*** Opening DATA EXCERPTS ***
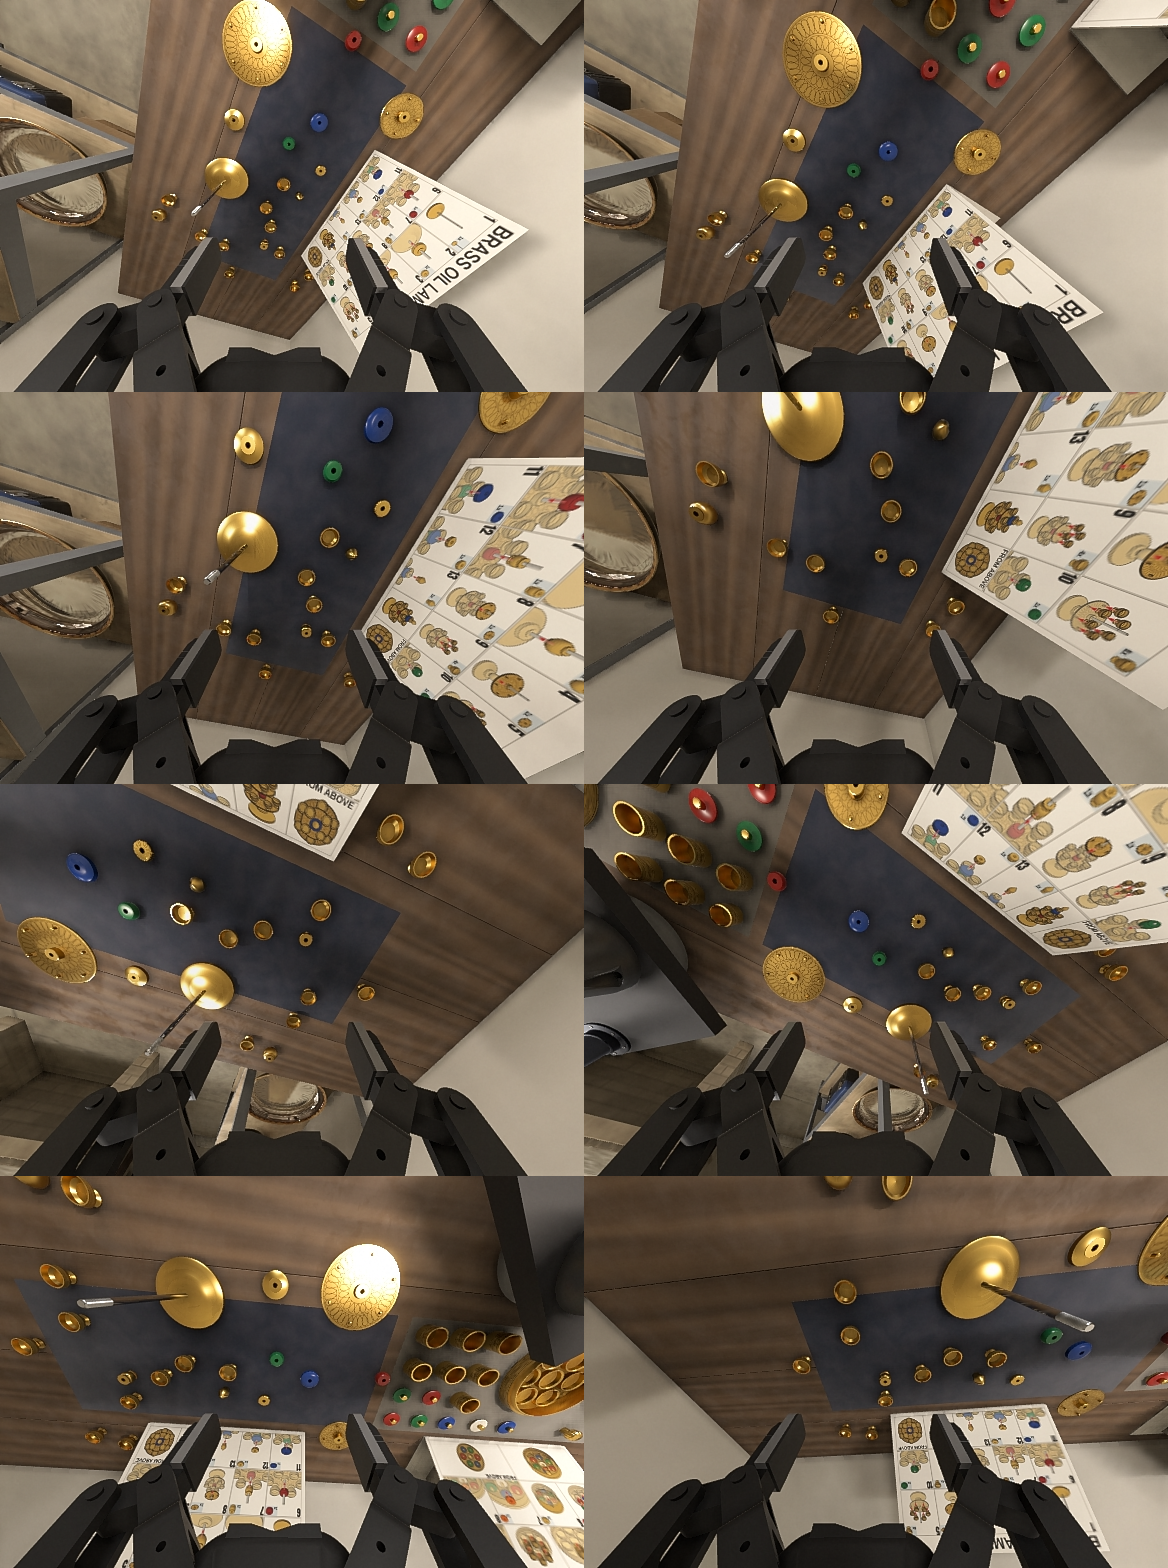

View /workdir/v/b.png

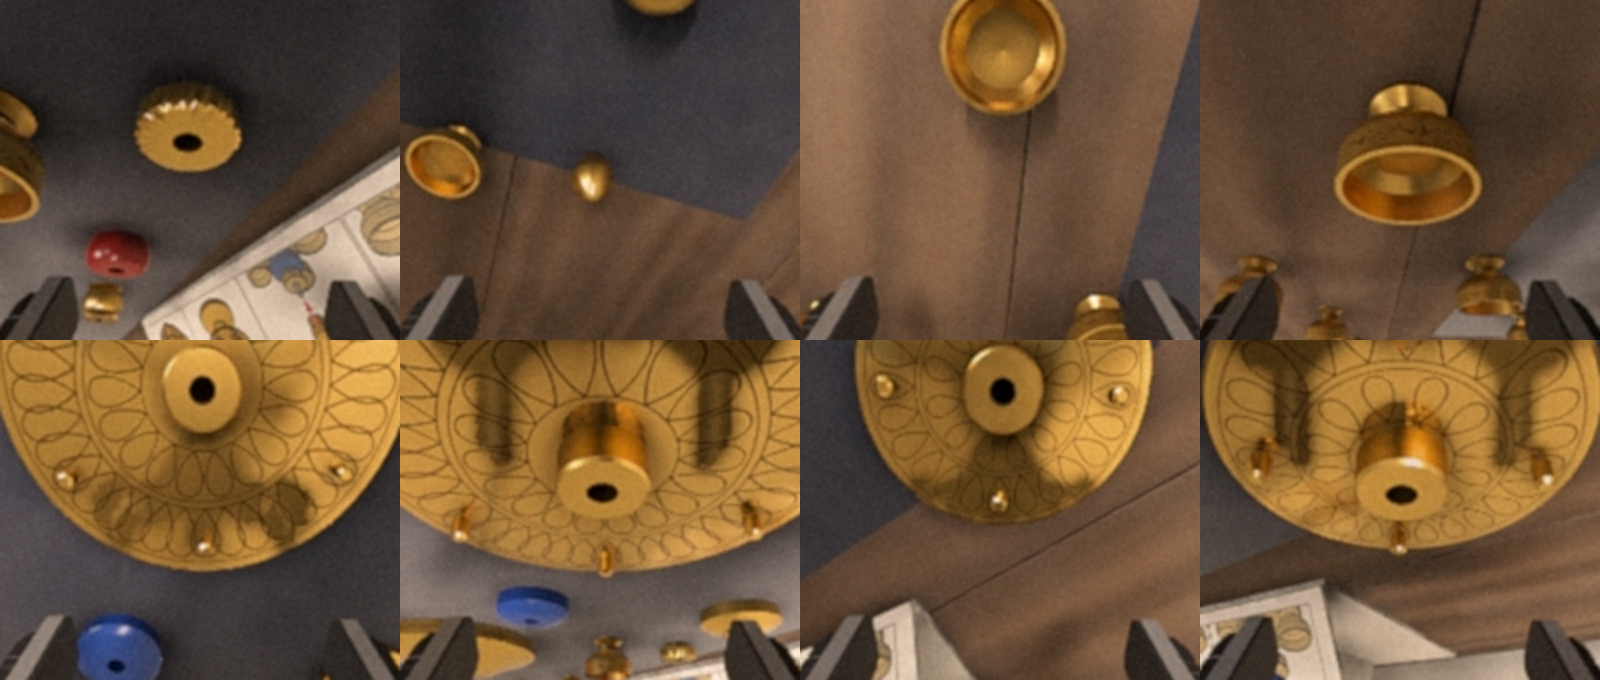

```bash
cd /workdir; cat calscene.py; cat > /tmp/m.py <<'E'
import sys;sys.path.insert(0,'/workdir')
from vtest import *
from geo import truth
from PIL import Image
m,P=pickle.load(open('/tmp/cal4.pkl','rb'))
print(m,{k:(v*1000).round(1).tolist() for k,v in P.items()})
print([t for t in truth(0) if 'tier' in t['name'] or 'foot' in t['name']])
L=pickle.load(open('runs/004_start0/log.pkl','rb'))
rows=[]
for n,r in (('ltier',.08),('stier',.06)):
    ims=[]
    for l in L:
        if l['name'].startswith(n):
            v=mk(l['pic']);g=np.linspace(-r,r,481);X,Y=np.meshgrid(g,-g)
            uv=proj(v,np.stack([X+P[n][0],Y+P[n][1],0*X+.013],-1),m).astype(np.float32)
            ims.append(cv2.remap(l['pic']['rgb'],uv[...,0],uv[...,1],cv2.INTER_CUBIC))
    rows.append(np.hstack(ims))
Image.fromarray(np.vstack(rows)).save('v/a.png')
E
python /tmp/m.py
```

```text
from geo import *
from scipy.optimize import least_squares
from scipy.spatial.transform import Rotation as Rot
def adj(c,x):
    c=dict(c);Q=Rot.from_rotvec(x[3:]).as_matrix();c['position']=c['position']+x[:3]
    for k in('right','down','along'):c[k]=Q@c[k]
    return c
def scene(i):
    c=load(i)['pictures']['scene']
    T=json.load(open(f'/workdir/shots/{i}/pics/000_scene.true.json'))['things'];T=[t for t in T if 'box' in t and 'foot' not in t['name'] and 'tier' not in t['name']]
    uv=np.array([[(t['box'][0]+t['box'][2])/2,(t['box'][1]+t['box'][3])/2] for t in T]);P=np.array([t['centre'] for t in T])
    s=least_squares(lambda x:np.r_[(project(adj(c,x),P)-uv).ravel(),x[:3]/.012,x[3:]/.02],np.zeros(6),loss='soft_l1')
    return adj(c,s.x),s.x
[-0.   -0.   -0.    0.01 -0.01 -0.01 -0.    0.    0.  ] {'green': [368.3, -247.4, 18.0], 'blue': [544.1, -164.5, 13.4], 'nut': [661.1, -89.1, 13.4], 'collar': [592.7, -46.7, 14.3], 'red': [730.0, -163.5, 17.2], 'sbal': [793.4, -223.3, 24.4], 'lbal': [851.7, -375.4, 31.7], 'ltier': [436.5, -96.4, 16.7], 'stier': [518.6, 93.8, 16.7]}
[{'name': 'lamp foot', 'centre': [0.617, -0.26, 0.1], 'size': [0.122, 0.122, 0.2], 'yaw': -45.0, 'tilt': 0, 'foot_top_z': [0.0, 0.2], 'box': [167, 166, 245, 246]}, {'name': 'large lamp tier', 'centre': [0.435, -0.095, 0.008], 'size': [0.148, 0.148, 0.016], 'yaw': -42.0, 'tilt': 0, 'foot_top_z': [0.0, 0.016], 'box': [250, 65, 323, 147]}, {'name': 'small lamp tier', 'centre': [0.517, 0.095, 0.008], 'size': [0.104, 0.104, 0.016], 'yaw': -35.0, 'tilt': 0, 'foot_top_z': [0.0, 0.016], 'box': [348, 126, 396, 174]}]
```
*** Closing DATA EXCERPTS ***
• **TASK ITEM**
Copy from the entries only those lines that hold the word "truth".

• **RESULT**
from geo import truth
print([t for t in truth(0) if 'tier' in t['name'] or 'foot' in t['name']])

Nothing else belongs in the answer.